All costs are fixed. All costs are variable. How is that possible? As Albert Einstein might say, it depends on the reference of time.
Here Be Dragons
Life, death and nuclear fallout.
As this issue of Fortnightly was going to press, the bodies of 43 coal miners were being recovered from a mine in Pakistan, after a methane gas fire. It was the latest in an ongoing series of coal mining accidents, including last year’s Upper Big Branch mine explosion, which killed 29 miners in West Virginia. Worldwide, thousands of coal miners die in accidents each year. In China alone, accidents killed approximately 50,000 miners between 2000 and 2009. 1
As this issue of Fortnightly was being edited, a gas leak in Minneapolis sent a fireball into the sky, damaging structures and vehicles—but causing no injuries. A month earlier, five residents of Allentown, Pa., were killed when gas leaked and caused an explosion. The incident echoed last year’s San Bruno fire in California, where an exploding gas pipeline killed eight people and destroyed 38 homes.
The U.S. Department of Transportation reports that 578 pipeline incidents occurred during 2010 in the United States, resulting in 25 fatalities and 111 injuries. 2
And yet … we don’t stop delivering natural gas. We don’t stop mining coal. As a society, we’ve come to accept such risks as the price we pay to maintain our way of life.

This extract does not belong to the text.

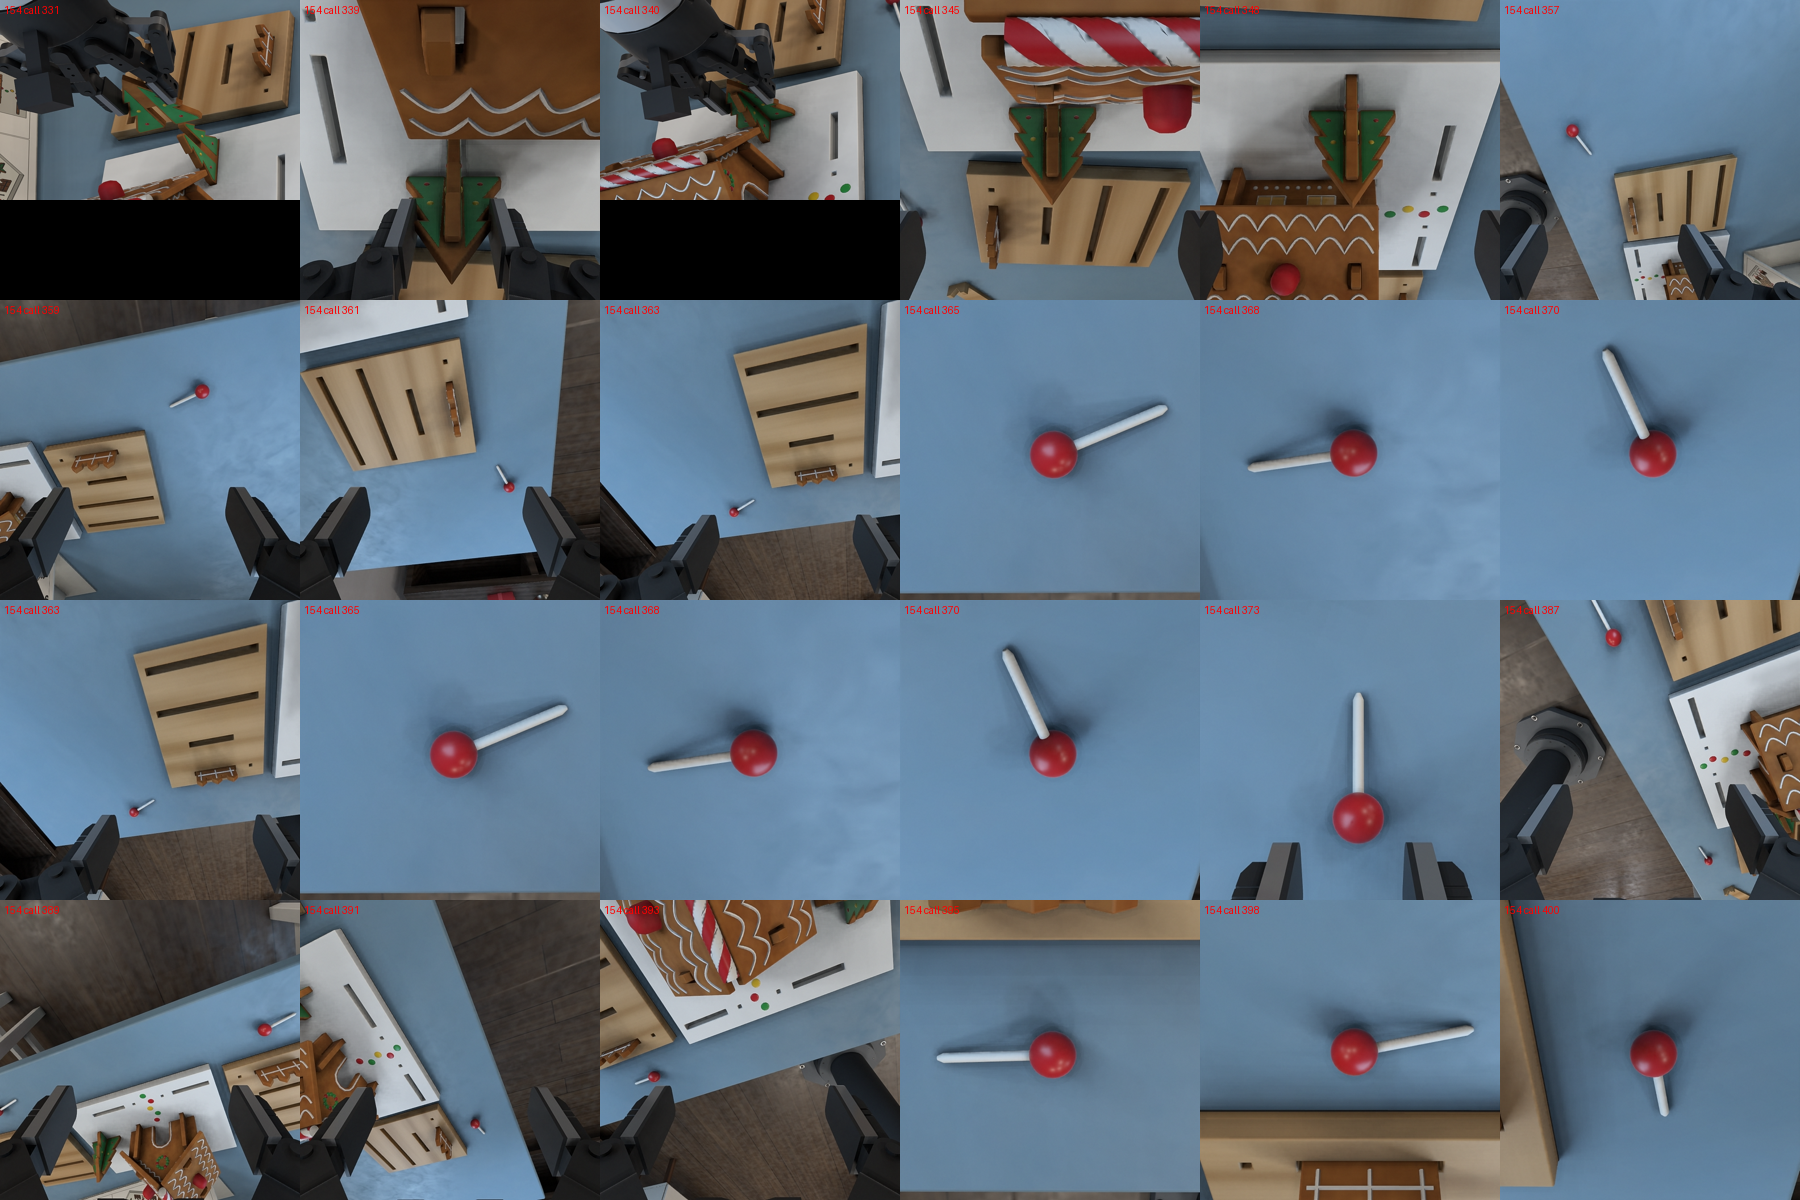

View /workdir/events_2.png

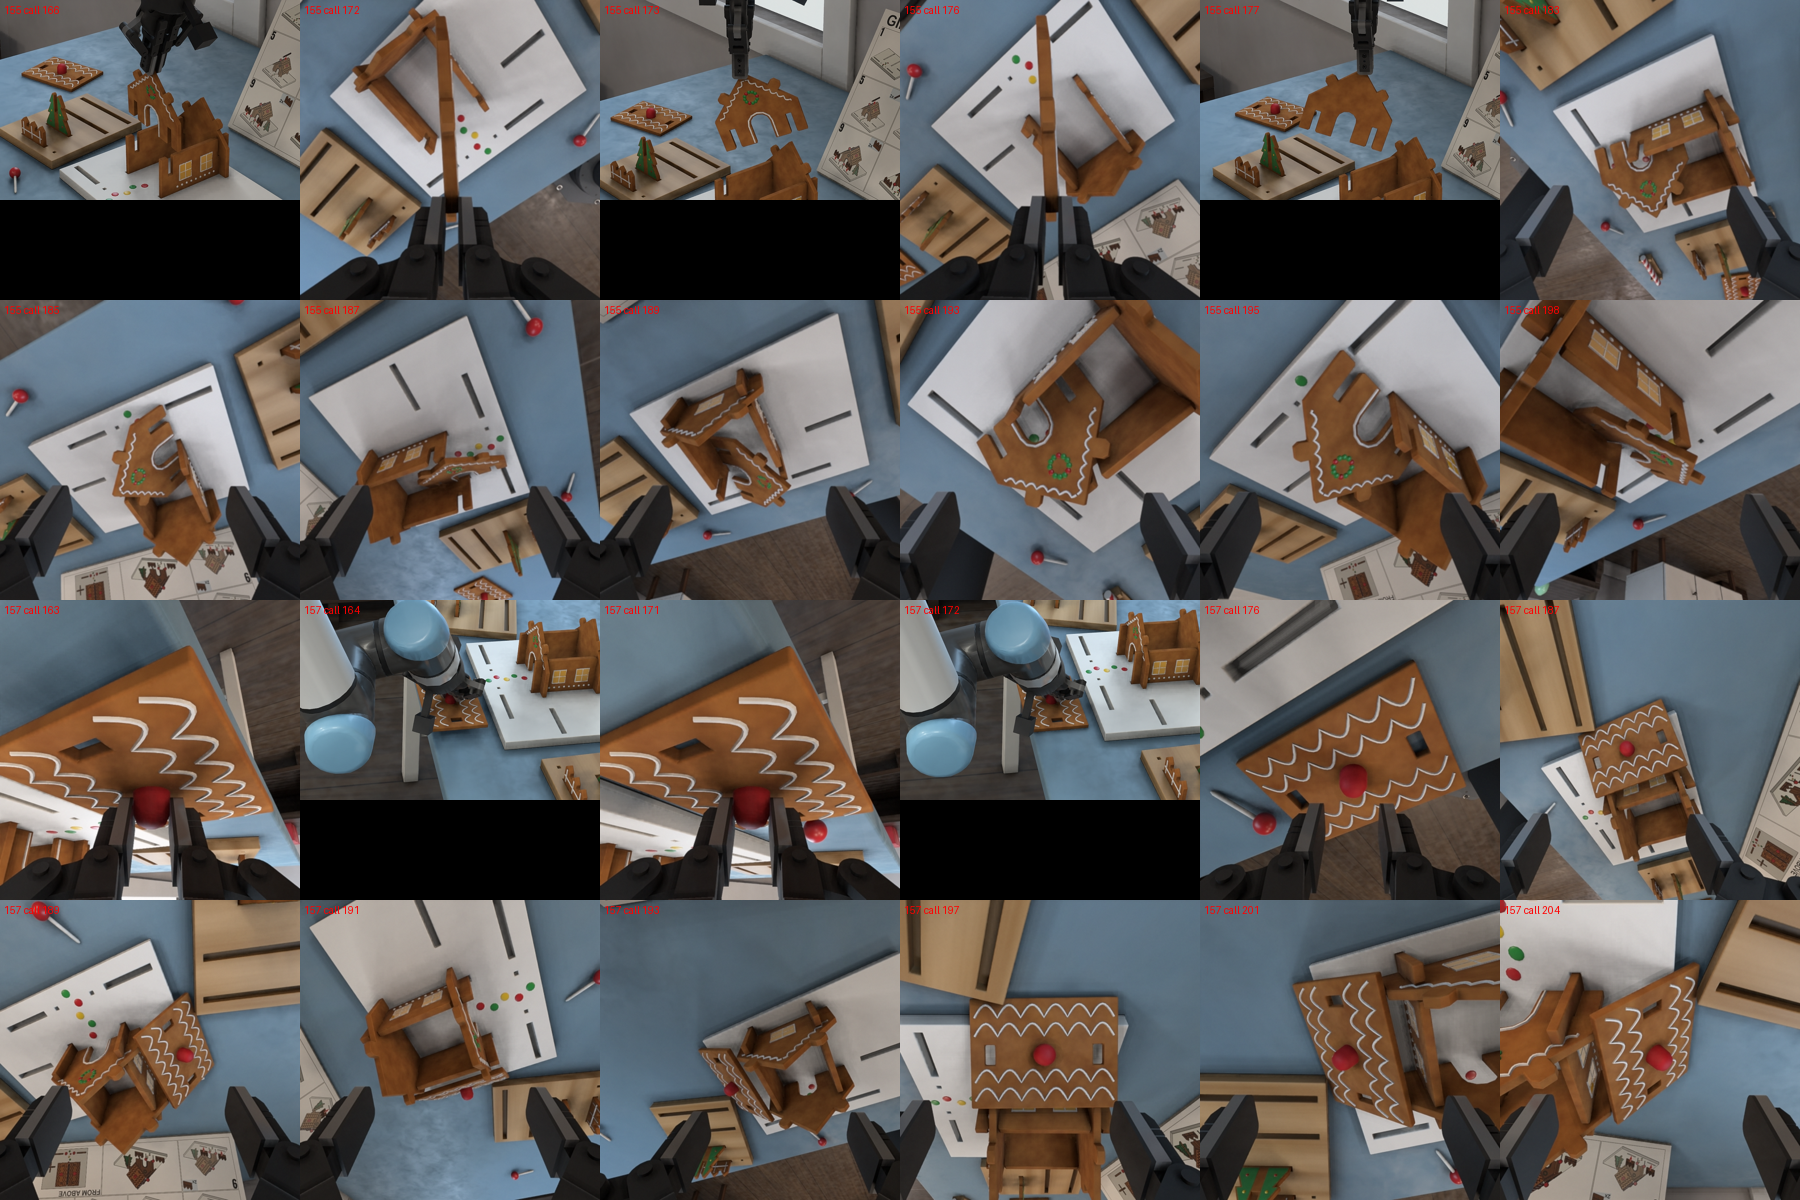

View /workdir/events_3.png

You know where I’m going with this.
You also know that such comparisons are largely irrelevant in the public debate over nuclear power’s safety. That’s because when we’re talking about nuclear risks, we leave the world of reason and enter the realm of irrational fears and unknowable risks.
Since nuclear power plants began generating electricity, nuclear accidents have caused perhaps several thousand deaths. The largest share of casualties resulted from the Chernobyl meltdown, but the exact scope of health impacts is impossible to quantify. Chernobyl’s casualty count ranges from about 4,000 to 140,000, 3 with most of the estimates heavily tainted by self-interests— i.e., eligibility claims against the Chernobyl victims’ compensation fund.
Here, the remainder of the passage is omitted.